El esfuerzo por educarse
El sol del trópico de Capricornio es inclemente. Incluso, los niños duermen la siesta y esperan que la tarde avance para ir a bañarse al río Bermejo, de aguas a veces somnolientas y otras, briosas. El domingo comienza a finalizar y Manuela lamentaba, como todos los niños del mundo, porque al día siguiente debía ir a la escuela. Pero sus motivos son otros. “Nosotros somos los únicos que vamos sin zapatos”, lloriqueó. Muchos inconvenientes deben sortear los aborígenes para lograr escolarizarse. Desde que nacen, los pequeños wichís se comunican con su familia en la lengua tsemlockwat y eso provoca problemas de integración cuando ingresan a la escuela, tanto con los maestros como con los otros alumnos. “Es habitual que los nenes entiendan la mitad de las tareas que dicta la maestra y por eso se aburren, sacan malas notas y no quieren ir más a la escuela”, explicó Marcelo, uno de los pocos jóvenes wichís graduados en una escuela agrotécnica.

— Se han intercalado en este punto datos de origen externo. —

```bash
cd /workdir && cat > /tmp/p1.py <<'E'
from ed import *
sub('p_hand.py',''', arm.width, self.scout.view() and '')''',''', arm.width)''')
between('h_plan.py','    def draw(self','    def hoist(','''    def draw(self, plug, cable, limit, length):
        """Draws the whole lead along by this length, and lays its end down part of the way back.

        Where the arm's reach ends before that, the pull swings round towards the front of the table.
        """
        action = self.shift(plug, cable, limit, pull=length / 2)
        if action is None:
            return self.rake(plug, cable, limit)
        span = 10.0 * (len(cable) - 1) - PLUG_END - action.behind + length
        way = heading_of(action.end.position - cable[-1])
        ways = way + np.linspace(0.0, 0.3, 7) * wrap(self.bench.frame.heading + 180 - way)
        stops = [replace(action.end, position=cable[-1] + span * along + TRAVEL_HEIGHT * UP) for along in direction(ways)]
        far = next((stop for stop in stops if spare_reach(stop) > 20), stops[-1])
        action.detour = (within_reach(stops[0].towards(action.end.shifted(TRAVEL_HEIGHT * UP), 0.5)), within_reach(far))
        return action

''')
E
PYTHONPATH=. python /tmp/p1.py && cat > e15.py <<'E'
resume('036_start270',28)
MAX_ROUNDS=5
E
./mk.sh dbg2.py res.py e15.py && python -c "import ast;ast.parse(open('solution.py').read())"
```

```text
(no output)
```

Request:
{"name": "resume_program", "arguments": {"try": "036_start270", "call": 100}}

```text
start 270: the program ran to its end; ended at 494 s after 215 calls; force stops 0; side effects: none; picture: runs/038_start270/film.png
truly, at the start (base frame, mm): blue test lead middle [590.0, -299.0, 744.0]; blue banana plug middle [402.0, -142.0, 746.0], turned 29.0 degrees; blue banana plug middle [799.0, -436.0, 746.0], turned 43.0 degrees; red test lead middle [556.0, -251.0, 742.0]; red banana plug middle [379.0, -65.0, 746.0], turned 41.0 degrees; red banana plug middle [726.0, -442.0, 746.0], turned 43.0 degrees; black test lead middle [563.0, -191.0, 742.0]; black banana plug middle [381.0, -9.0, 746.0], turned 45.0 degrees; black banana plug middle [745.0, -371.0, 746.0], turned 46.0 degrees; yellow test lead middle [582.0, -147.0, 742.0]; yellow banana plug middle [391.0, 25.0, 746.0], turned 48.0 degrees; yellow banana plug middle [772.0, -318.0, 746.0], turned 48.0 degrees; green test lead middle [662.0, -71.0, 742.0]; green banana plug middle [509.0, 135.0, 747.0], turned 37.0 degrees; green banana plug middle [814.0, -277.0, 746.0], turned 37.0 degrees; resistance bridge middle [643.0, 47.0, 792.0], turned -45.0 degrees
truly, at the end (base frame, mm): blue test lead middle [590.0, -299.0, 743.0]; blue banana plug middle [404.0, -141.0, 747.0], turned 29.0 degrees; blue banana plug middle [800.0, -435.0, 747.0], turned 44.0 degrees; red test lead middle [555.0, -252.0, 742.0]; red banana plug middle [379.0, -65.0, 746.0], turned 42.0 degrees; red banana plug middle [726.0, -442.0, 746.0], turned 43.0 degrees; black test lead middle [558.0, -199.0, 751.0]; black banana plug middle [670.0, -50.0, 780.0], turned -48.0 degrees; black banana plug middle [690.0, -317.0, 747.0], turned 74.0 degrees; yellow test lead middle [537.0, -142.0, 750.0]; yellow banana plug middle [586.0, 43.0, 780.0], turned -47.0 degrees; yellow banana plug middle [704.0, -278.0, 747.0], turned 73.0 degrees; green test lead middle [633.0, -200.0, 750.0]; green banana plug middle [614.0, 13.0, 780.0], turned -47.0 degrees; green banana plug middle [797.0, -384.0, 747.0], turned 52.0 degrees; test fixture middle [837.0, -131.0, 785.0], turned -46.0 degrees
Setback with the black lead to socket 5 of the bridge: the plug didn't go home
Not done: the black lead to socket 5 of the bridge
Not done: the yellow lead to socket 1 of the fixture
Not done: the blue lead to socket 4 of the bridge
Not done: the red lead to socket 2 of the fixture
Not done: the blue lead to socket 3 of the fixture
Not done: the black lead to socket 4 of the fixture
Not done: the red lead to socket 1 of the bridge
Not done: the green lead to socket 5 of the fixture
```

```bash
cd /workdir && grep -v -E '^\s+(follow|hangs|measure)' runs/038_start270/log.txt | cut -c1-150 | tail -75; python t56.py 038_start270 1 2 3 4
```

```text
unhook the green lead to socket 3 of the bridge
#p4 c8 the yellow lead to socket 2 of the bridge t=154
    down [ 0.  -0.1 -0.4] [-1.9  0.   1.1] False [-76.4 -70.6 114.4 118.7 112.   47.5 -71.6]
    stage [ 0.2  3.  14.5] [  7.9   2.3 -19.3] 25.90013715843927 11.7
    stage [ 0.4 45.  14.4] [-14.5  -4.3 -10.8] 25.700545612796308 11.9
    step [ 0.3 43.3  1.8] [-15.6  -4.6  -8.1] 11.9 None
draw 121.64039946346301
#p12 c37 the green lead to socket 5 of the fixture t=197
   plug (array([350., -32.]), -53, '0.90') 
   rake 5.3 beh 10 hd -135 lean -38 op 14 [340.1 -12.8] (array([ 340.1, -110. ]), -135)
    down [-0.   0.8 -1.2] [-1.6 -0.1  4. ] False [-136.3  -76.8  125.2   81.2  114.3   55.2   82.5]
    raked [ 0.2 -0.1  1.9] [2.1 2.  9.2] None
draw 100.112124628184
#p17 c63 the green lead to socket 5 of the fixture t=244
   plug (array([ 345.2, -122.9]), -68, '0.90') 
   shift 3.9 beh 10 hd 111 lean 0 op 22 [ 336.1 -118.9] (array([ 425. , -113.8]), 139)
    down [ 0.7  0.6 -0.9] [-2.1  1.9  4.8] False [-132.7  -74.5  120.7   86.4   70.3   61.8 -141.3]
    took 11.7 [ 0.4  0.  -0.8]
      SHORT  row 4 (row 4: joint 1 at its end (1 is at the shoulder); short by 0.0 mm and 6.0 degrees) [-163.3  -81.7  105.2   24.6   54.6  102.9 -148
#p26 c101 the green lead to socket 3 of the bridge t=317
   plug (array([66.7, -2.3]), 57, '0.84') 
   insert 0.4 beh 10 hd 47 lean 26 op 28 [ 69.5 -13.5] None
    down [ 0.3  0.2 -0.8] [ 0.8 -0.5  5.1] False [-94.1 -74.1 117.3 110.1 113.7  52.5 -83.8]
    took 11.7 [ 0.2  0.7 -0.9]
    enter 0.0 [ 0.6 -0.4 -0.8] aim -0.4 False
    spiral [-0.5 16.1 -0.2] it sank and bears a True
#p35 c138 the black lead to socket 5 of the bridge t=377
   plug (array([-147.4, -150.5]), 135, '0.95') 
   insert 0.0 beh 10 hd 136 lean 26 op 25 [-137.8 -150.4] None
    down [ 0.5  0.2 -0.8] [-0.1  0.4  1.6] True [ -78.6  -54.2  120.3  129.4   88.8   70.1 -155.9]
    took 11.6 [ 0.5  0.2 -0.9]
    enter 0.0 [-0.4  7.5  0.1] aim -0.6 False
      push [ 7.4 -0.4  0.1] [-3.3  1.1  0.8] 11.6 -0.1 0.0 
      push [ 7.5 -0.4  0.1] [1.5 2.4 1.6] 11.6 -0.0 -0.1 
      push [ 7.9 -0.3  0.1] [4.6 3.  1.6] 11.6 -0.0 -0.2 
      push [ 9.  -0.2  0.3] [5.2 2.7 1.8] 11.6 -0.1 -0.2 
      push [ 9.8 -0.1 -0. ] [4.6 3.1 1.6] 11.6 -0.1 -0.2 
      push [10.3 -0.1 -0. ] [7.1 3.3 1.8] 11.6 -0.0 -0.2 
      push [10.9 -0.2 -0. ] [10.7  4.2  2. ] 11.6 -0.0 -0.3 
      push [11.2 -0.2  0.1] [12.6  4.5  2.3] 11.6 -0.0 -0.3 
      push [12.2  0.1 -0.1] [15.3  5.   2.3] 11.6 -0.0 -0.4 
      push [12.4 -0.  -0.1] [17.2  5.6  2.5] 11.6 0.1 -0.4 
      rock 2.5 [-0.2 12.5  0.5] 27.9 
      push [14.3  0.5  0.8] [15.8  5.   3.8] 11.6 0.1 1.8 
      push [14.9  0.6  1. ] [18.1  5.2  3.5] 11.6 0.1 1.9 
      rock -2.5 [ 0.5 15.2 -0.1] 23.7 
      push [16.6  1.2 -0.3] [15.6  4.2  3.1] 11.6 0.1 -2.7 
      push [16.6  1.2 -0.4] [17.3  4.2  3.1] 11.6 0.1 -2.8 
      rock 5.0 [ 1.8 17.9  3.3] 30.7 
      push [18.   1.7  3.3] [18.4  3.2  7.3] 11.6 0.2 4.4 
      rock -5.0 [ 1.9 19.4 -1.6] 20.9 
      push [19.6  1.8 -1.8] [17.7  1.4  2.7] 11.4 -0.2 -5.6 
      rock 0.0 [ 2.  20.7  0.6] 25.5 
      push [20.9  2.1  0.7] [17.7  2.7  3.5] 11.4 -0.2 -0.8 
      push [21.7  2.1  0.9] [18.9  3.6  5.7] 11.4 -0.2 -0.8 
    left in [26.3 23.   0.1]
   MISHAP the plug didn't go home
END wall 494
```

A las dificultades idiomáticas se suman la pobreza con la que visten y calzan, la fuerte timidez y el recelo, herencia de años de persecución
El pueblo weenhayek en el chaco boliviano
Los wichís de nuestro país, Bolivia, son denominados weenhayek y se diferencian del resto por su variedad dialectal, incluyendo al grupo que vive en el área de la ciudad de Tartagal en Argentina
Aunque su situación parece ser un poco mejor sus demandas son las mismas y sus necesidades muy similares. Los weenhayek viven en Bolivia en las comunidades de San Antonio, Capirendita, Quebracheral, Algarrobal, San Bernardo, Villa Esperanza, Resistencia, Viscacheral y algunas otras otras, dentro de los municipios de Yacuiba, Villa Montes y Crevaux de la provincia Gran Chaco.
Tienen 22 comunidades y la Misión Sueca Libre en Villa Montes. La población que se auto-reconoció como weenhayek en el censo boliviano de 2001 fue de 973 personas. Este número aumentó a 3.322 en el censo de 2012.
Su economía se basa en la pesca y aunque por la baja de ésta intentaron dedicarse a la agricultura, cientos de veces se dieron cuenta que no nacieron para eso. Al igual que los wichís sus niños también sufren por escolarizarse, hay sólo una escuela hasta grado de bachillerato y son muy pocos los que pueden acceder a ella.